We have an executive PA at work who sends emails requesting us to take action that start with ' Dear Cortex, Please may you do xyz next week for the director...'. I find it baffling as she doesn't speak like that.

Motheroffeminists · 05/05/2019 10:10

TheCanterburyWhales yes I think so. His Italian was probably lovely but I only caught snippets of it when he was talking to daughters telling them to hurry up and get to school.

allworthwhile · 05/05/2019 10:11

I was sat.

Angry
CylindraceousNicholas · 05/05/2019 10:13

Italian ends in vowels, our language doesn't.

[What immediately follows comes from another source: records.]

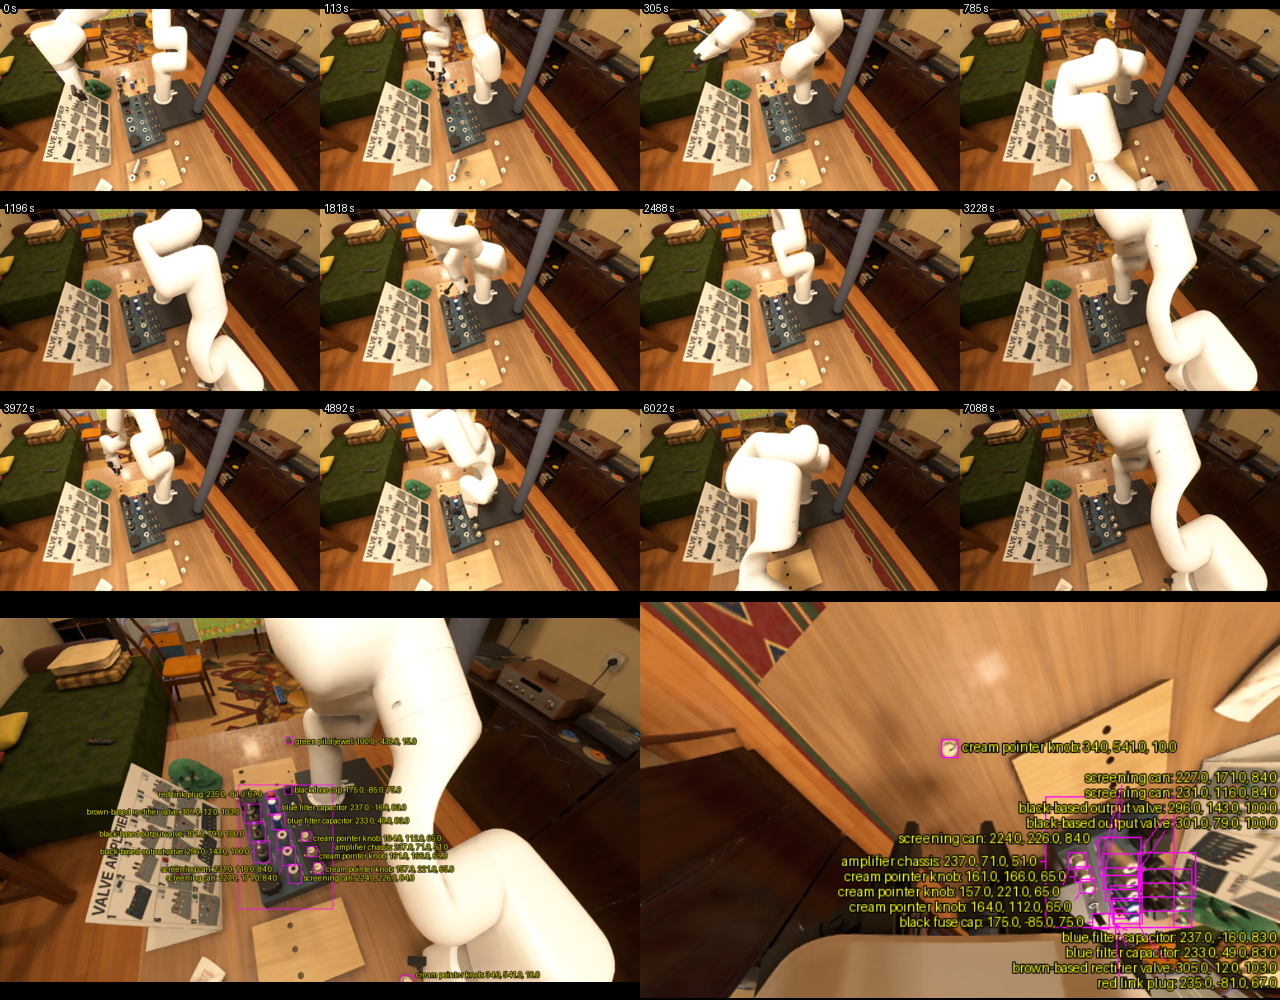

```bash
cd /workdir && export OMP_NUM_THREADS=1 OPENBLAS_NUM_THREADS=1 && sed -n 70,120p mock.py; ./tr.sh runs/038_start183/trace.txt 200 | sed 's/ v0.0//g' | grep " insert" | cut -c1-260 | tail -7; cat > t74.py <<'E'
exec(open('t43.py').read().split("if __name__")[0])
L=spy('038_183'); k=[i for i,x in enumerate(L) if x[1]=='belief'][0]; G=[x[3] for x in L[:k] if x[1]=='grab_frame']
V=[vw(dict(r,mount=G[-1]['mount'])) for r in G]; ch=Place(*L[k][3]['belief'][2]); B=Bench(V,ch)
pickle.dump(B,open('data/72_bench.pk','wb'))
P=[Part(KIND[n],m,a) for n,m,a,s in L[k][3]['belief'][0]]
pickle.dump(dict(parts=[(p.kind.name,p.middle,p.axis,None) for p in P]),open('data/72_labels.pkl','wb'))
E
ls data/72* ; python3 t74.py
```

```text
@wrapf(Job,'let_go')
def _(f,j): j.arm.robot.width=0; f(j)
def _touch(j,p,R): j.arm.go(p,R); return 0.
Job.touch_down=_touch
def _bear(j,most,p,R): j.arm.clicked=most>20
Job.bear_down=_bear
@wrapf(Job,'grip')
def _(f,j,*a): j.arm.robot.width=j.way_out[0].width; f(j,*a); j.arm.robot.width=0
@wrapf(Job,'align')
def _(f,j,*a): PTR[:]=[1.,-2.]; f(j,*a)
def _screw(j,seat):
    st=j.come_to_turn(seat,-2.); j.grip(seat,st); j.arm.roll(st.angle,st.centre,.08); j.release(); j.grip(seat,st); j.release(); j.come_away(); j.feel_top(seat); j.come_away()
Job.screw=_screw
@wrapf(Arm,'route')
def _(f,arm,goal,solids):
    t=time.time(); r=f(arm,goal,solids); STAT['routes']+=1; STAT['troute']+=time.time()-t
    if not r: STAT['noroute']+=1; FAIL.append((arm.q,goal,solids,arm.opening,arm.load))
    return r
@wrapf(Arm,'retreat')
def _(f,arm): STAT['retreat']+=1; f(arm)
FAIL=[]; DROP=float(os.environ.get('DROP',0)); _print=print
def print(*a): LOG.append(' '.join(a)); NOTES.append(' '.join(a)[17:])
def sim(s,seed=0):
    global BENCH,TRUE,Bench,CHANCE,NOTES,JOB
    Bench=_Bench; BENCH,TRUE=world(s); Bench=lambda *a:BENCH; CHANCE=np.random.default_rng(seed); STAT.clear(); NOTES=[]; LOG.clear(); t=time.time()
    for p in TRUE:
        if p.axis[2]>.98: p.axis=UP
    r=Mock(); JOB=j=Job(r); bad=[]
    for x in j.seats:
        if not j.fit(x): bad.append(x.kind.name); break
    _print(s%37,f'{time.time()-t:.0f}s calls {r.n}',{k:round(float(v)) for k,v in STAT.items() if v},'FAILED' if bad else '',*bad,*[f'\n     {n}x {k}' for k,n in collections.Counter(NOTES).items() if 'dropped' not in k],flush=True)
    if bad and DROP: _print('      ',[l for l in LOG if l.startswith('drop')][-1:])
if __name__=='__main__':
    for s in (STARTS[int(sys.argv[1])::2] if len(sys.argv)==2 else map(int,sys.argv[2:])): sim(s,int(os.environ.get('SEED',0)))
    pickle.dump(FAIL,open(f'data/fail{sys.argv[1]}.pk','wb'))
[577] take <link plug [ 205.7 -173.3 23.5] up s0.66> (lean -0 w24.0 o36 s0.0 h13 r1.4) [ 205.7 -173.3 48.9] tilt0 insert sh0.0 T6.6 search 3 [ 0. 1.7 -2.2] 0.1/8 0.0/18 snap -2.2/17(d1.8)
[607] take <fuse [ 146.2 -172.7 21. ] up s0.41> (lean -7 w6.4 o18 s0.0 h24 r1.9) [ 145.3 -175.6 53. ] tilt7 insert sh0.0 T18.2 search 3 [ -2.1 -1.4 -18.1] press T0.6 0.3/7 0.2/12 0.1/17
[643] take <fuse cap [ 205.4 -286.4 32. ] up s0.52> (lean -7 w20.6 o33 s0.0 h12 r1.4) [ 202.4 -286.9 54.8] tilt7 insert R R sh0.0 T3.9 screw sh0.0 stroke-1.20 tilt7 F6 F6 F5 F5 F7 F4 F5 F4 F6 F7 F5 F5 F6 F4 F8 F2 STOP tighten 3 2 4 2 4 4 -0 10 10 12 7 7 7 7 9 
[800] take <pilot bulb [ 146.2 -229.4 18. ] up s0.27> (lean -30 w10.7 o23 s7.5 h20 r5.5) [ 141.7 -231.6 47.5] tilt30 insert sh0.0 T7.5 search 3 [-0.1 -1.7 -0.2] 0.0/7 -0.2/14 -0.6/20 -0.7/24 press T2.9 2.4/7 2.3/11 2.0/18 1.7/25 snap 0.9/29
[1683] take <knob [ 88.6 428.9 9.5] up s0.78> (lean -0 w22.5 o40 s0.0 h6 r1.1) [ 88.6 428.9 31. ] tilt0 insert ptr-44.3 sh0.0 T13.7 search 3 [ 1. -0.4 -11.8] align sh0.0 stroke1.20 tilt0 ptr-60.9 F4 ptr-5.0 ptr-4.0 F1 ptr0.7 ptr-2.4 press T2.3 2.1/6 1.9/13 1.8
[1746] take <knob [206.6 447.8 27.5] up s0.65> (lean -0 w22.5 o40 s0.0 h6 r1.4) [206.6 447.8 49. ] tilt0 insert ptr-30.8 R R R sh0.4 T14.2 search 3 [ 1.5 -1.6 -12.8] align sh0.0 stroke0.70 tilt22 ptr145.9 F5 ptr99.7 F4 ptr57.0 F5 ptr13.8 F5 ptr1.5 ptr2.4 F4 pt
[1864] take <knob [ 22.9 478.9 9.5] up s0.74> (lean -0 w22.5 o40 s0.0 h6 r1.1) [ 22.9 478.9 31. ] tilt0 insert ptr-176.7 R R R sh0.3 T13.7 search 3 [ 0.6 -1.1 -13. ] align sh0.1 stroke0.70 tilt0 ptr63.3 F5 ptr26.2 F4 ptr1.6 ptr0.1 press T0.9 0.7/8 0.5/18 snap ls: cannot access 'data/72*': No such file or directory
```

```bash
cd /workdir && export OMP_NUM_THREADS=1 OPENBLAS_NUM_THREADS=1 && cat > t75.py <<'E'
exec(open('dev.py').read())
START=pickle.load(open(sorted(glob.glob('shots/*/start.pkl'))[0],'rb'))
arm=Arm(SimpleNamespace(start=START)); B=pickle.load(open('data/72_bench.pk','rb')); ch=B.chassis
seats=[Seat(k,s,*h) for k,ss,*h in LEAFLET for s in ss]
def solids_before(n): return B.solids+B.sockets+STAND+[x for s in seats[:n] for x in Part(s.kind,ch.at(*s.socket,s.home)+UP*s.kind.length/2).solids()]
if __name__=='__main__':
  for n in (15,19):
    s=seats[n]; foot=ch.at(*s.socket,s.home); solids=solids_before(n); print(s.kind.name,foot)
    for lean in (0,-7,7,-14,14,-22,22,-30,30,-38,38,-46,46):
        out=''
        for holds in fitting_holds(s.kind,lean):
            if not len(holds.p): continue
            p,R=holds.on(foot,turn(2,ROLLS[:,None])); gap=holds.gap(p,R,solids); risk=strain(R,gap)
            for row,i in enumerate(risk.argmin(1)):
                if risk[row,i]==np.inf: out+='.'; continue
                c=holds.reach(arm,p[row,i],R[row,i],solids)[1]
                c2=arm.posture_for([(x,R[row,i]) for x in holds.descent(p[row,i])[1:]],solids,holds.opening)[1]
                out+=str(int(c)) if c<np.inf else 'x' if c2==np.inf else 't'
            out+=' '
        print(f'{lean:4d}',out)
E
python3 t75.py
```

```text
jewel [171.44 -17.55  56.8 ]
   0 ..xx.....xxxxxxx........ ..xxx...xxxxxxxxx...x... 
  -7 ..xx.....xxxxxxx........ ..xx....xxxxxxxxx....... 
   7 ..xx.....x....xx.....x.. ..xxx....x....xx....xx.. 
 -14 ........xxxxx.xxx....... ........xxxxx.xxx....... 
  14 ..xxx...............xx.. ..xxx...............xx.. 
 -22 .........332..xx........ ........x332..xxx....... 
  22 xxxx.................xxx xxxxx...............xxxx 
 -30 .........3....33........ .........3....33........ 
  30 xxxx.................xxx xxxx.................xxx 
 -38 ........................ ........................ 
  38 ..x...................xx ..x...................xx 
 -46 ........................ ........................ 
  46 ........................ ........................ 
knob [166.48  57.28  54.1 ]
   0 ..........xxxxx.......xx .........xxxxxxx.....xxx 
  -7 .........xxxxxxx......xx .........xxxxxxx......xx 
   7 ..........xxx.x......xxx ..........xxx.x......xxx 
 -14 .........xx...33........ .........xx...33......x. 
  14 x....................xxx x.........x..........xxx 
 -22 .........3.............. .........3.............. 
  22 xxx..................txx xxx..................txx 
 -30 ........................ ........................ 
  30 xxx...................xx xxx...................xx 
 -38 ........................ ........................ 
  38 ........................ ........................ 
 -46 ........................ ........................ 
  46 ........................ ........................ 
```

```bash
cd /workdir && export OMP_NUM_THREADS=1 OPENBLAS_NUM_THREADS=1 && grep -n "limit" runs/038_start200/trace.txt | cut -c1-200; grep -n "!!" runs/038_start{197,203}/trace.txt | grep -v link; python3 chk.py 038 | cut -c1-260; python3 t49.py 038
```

When Italians speak English they find it hard not to make vowe-like sounds on the end of words, and it does make a distinct sound, not quite a vowel because they are trying not to.

TheCanterburyWhales · 05/05/2019 10:13

Cylindraceous- exactly!
It's fascinating- my northern Irish friend says "fillum" almost, because in her accent the /l/ of "film" (tongue touching palate much further back if at all) doesn't exist, and you need a lot of mouth gymnastics to move from the /l/ of "love" (which is what she's using) to the /m/ in "film". It's far easier to slip in a little vowel between the two, hence "fillum"

I'm not sure if hers is a widespread northern Irish variation or her own particular area.

CylindraceousNicholas · 05/05/2019 10:16

It's fascinating- my northern Irish friend says "fillum" almost, because in her accent the /l/ of "film" (tongue touching palate much further back if at all) doesn't exist, and you need a lot of mouth gymnastics to move from the /l/ of "love" (which is what she's using) to the /m/ in "film". It's far easier to slip in a little vowel between the two, hence "fillum

Ok, so I have now tried "film" and "love" while actually forcing myself to do the /l/, and I see what you mean about the different in tongue position. Isn't that called dark /l/?

CylindraceousNicholas · 05/05/2019 10:16

*difference

Suebnm · 05/05/2019 10:19

There has also been an influx in MN of 'his' instead of 'he's'.

I think his going out.

TheCanterburyWhales · 05/05/2019 10:21

More Italian words end in consonants tbh (I'm in Italy) but the reason there is that extra sound at the end when they speak English, is that Italian pron is totally regular- each sound (and letter) given its full "force" and equal emphasis. Unlike English where we have, weak and strong vowels, where a diphthong has 75% of its force on the first sound, and variations of consonants- like the /l/. So, an Italian speaker automatically gives that full oomph (technical term Grin) to whatever the final sound is in an English word. If it finishes with a consonant, an English speaker's pitch will tail off (language maxim tending to be "important things at the beginning) - take "film" again, juxtaposed with "mother". Two very different /m/ sounds from a native speaker, but not from an Italian. So, that /m/ in "film" receives a big vocal clout and sounds to native speakers as if the Italian were adding a vowel on the end. "Filma" sort of thing.
It's why they think we "eat sounds"

TheCanterburyWhales · 05/05/2019 10:22

Yes, dark /l/

IamEarthymama · 05/05/2019 10:22

Sorry TAAT, I find the thread about idioms and phrases really depressing
People are applying logic to some of the beautiful expressions we use, some of them from Shakespeare or the Bible, or from the days when We were a naval nation.

There’s no joy in the language, no pleasure in that connection to those before us

It’s very sad.

‘Needs gone’ makes me feel so irritable. I congratulated someone commenting on a Guardian post for saying needs to be done and they were incredulous that there was any other way to speak or write!